Details sought under the Right to Information Act across six states by one of OK’s representatives shows that companies such as GNB Technologies India Pvt. Ltd, a subsidiary of the US-based Exide Technologies, reported zero recycled lead collection during 2007-2009. Amara Raja has barely managed 26%. According to OK’s October release, Tractors and Farm Equipment Ltd scraped together 11%, while Tudor Tyres and Batteries Ltd has collected 39% of its sales.

“Few manufacturers are meeting regulatory requirements, and there is no penalty for those who fail to meet them,” Perry Gottesfeld, OK’s president, wrote in an email. “Clearly, this system is not working to ensure future supplies, when you factor in the 20% growth that these companies have been experiencing.”
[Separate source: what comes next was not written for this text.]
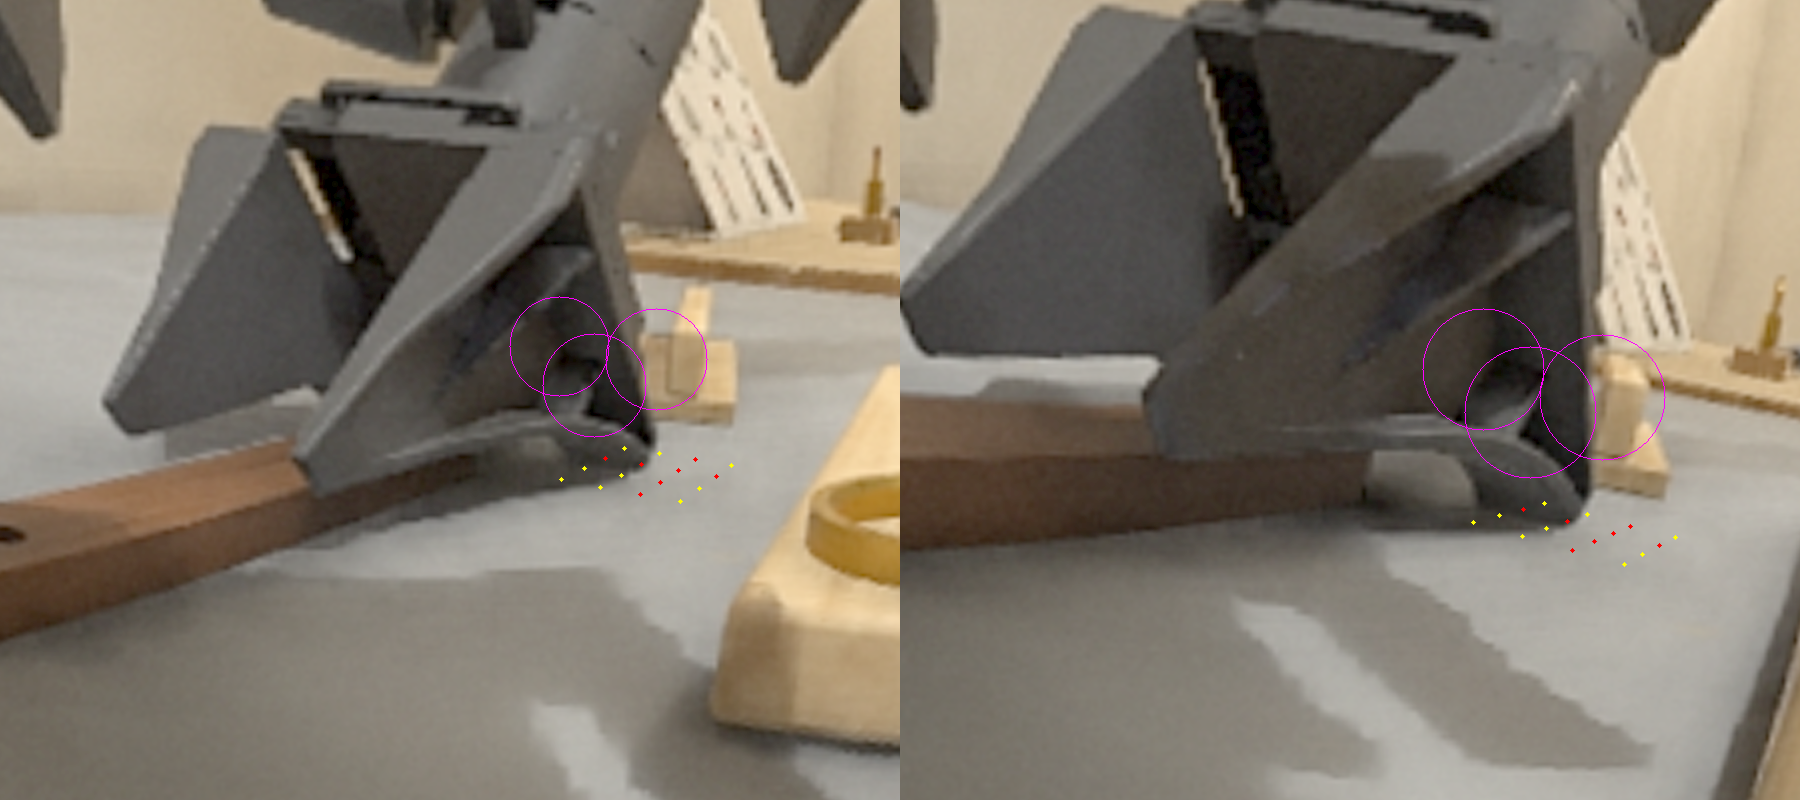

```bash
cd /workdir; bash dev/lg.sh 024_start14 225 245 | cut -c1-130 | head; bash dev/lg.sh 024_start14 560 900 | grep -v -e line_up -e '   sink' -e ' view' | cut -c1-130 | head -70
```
The less lead there is in the formal sector, the more there is in unorganized recycling, where it becomes even harder to track health and safety standards.

As business and worker interests collide, the government’s Batteries (Management and Handling) Rules, first introduced in 2001, were amended in May, making it mandatory for all companies to report employees’ blood lead samples every six months. But the new stringency has thus far had limited success.

Two officials at the Central Pollution Control Board (CPCB), who did not want to be named because they are not allowed to speak to the media, said that these company reports have started arriving, but they are often “doctored” by companies to show less exposure.

These predicaments call for a change, says J. S. Kamyotra, CPCB’s member secretary. “Workers are (being) exposed to lead,” he says, “and recyclers have to be responsible now.”